Friands d'humour noir, réveillez-vous, car la Finlande nous propose cette semaine une oeuvre du genre, et ce pour notre plus grand plaisir. Aleksi Salmenperä, qui nous avait servi l'intéressant Un travail d'homme, nous revient une nouvelle fois avec une production dont les mécaniques tournent autour des affaires de moeurs.
Mikael (Ville Virtanen), un père de famille exigeant et juge respecté, vit une vie tout ce qu'il y a de plus normal, voire monotone. Une femme aimante, un fils exemplaire qui termine ses études et un autre plus jeune. Les choses tourneront court quand Tilda (Pihla Viitala), sa fille née d'une première liaison, fera soudainement apparition suite à la mort de sa mère. Nouant très rapidement des liens avec Daniel (Lauri Tilkanen), le fils de Mikael, celui-ci verra d'un mauvais oeil ce rapprochement, persuadé qu'un inceste se trame.
Dés les premières minutes, le film sonne comme un Wes Anderson couplé à du Danny Boyle (celui des années 90), la noirceur de la situation tranchant avec sa bande-son jouée au xylophone. Ces retrouvailles, comme on s'y attend assez rapidement, donneront lieu à toutes sortes de rancoeurs, qui ne tarderont pas à être mises sur le tapis, notamment au cours d'un repas dont l'ambiance ne sera pas sans rappeler les moments les plus houleux de La famille Tenenbaum.

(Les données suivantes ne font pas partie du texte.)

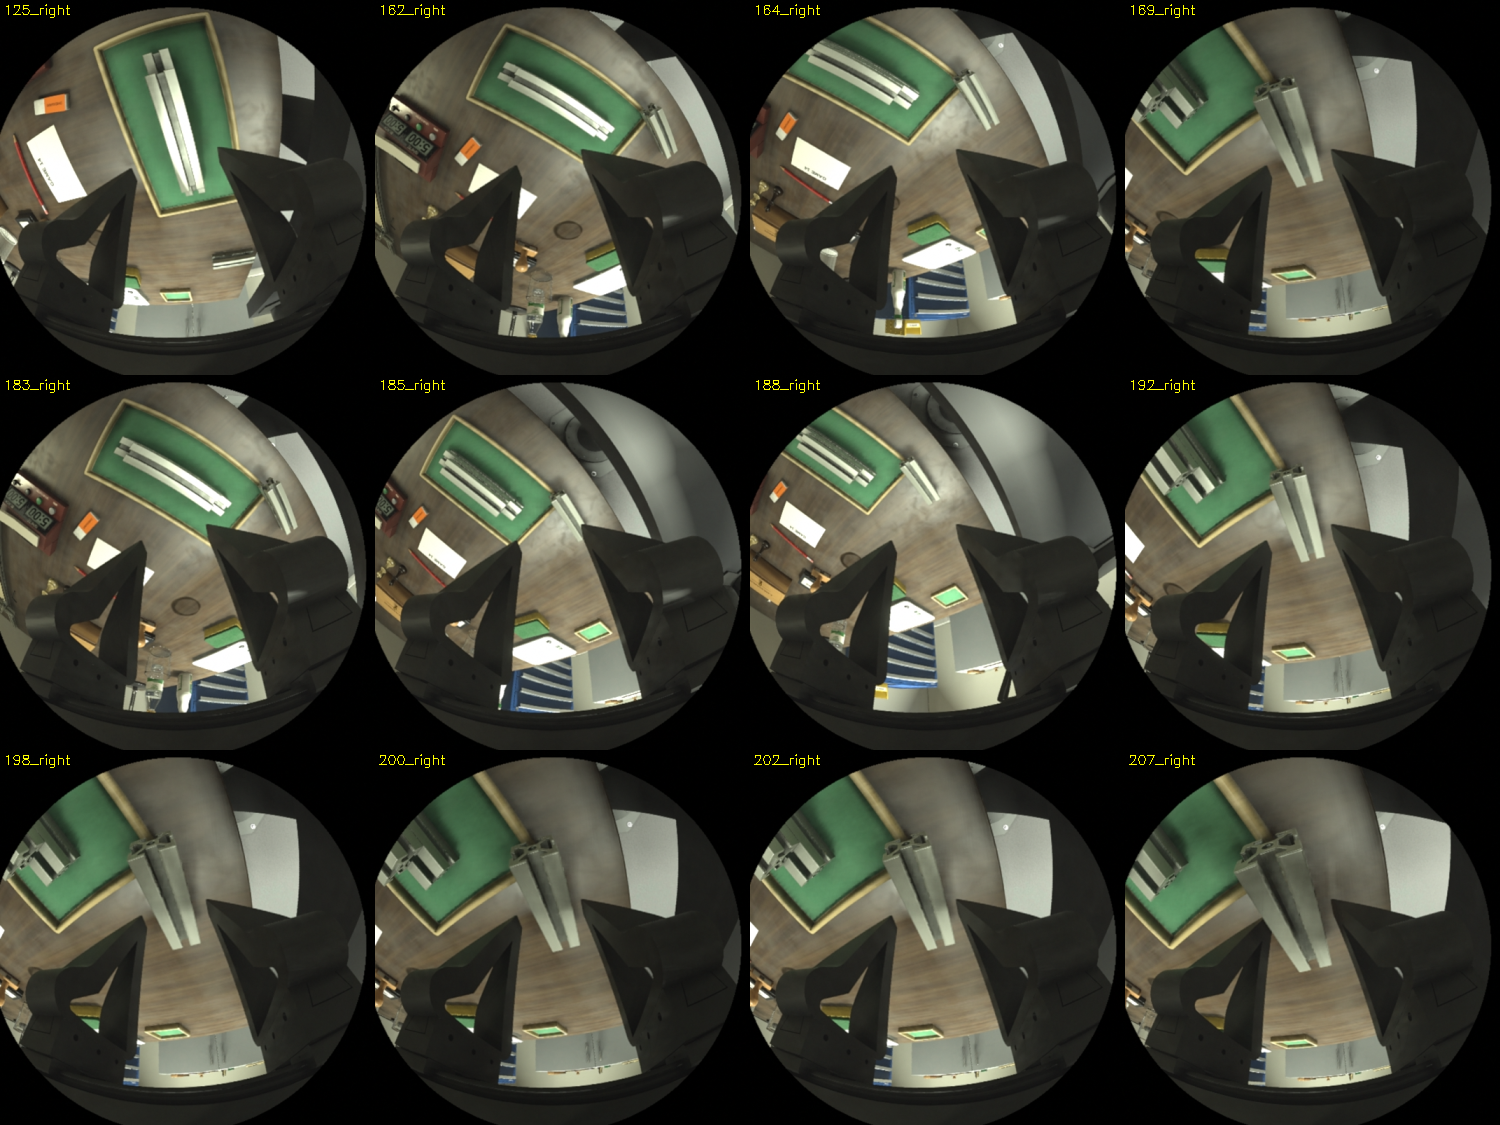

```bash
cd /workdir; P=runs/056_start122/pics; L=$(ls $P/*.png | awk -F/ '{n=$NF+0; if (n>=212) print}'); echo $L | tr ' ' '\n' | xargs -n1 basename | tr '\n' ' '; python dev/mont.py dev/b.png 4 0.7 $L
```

Hélas, si les dialogues se révèlent souvent savoureux et acerbes, Aleksi Salmenperä, le réalisateur, donne l'impression d'être au volant d'une voiture dont il n'arrive pas à garder le contrôle. On ne sait pas trop où il veut nous emmener, la mise en scène en demi-teinte n'aidant pas, et si la dernière partie se montre maîtrisée et forte en tension, elle ne mènera malheureusement pas à pas grand chose, si ce n'est des points de suspensions. Est-ce un film sur l'inceste ? Est-ce un film sur un juge, qui une fois rentré chez lui tente de continuer à exercer son pouvoir ? Est-ce un film voulant nous montrer que tôt ou tard les démons du passé resurgissent ?
Les acteurs semblent en revanche être bien plus maîtres d'eux-mêmes, Ville Virtanen étant parfait en père acariâtre, rattrapé par un passé qu'il avait oublié, et nous rappelant par ses accès de colère Bryan Cranston dans Breaking Bad. Lauri Tilkanen, quant à lui, s'en sort très bien en chérubin qui se rebelle, ravivant dans nos mémoires Cillian Murphy dans 28 jours plus tard. Et, le meilleur pour la fin, Pihla Viitala, superbe, et impressionnante dans son rôle complexe, dont les motivations du personnage restent inconnues.
Bref, Tous les chats sont gris n'est pas du niveau de La famille Tenenbaum ni de Petits meurtres entre amis, mais reste malgré tout un bon essai du genre. On aurait néanmoins aimé quelque chose de plus substantiel, et à défaut d'une morale, de plus barré. Dommage que Salmenperä ait hésité, surtout en étant aussi proche de la réussite.
Pour conclure, les amateurs d'humour noir aux scènes ambiguës et à l'ambiance allant crescendo devraient apprécier cette production. Les autres n'y verront qu'un essai sur l'inceste sans but vraiment précis, si ce n'est nous montrer un père, ou plutôt un juge, qui certain de son verdict, et sans preuves, condamnera sans appel les accusés.
Mention spéciale pour Pihla Viitala, que l'on avait déjà vu récemment dans Harpoon, qui ne la mettait pas spécialement en valeur, mais qui crève ici l'écran, de par sa beauté subjuguante et son charisme hors paire.